Two rats eatingThe past weekend I switched lines in the grocery store only to regret it a few seconds later when another shopper with an enormous cart got there before me and I had to wait an additional 20 minutes for the cashier to fix a problem with the register. Sound familiar? As far as I know rodents do not shop in the stores that I do but it seems that a rat might have felt the same in my place. Or so say a team of scientists from the University of Minnesota out to study decision-making abilities in rats. 1

Regret is the ability to recognize a mistake in the choices made and reflecting on the counter-factual: what might have been. It is different from disappointment, an emotion associated with when reality does not live up to expectations. To demonstrate the ability of higher cognitive skills in our favorite laboratory animal, Neuroscience Professor David Redish and his team set up a test called “Restaurant Row” which consisted of a circular runway with four spokes each leading to a different flavor of food.  As the rat came to the entrance of each spoke, a tone sounded that indicated how long it would have to wait to receive that specific flavor of food. The rat could choose whether to stay or go, depending on how much it liked that food and how long it would have to wait. Akin to deciding that the line in your favorite restaurant is too long and choosing to eat at a fast food chain across the street instead, sometimes the rats decided to skip the long wait at one restaurant that offered their favorite food only to find the next one had a longer wait time or was a bad deal.
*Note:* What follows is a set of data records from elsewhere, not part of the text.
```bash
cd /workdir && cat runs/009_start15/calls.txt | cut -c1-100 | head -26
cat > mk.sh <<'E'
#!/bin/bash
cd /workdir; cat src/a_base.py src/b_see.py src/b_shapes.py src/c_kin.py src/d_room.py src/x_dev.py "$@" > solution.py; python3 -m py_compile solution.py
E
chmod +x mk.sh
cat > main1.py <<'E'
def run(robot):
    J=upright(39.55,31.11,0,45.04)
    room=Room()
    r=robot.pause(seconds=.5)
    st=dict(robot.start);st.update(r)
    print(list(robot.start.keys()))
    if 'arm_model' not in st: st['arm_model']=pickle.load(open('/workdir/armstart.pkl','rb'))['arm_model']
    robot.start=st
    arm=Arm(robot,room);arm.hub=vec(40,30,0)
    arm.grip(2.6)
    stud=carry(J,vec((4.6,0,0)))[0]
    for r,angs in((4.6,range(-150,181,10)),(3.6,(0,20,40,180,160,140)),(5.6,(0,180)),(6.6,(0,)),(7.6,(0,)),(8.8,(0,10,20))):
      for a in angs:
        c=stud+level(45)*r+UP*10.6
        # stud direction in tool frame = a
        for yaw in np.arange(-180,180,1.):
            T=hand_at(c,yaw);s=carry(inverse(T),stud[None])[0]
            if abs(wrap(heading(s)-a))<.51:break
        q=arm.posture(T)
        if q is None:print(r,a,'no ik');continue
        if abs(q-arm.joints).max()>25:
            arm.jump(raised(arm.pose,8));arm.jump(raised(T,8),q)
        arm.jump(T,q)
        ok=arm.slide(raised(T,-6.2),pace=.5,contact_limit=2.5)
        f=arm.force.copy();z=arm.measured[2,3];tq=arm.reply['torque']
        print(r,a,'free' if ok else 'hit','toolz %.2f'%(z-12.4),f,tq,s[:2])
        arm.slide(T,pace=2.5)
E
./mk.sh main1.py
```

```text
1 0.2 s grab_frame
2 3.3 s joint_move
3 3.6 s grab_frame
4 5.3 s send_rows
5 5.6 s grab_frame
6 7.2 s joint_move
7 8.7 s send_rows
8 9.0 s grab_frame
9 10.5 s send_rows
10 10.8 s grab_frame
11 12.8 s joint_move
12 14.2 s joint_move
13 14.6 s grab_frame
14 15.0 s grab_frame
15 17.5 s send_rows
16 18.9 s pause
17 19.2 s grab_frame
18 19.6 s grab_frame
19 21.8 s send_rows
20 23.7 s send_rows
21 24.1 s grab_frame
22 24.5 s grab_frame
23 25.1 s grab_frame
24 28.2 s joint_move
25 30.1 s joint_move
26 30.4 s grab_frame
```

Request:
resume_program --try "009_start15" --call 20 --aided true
The authors hypothesized that if the rat had left a restaurant because the wait time was above its established threshold and then had to wait again at the next stop, it should feel disappointment, rather than regret. After all, it was a reasonable decision to skip the lengthy wait and move on to the next stop on the restaurant wheel. On the other hand if the rat had left a restaurant that had a waiting time below its threshold, only to encounter a lengthier wait at the next spoke, it had genuinely erred in its judgment.In these situations, the rat stopped and looked back at the previous restaurant it had passed as if feeling regret.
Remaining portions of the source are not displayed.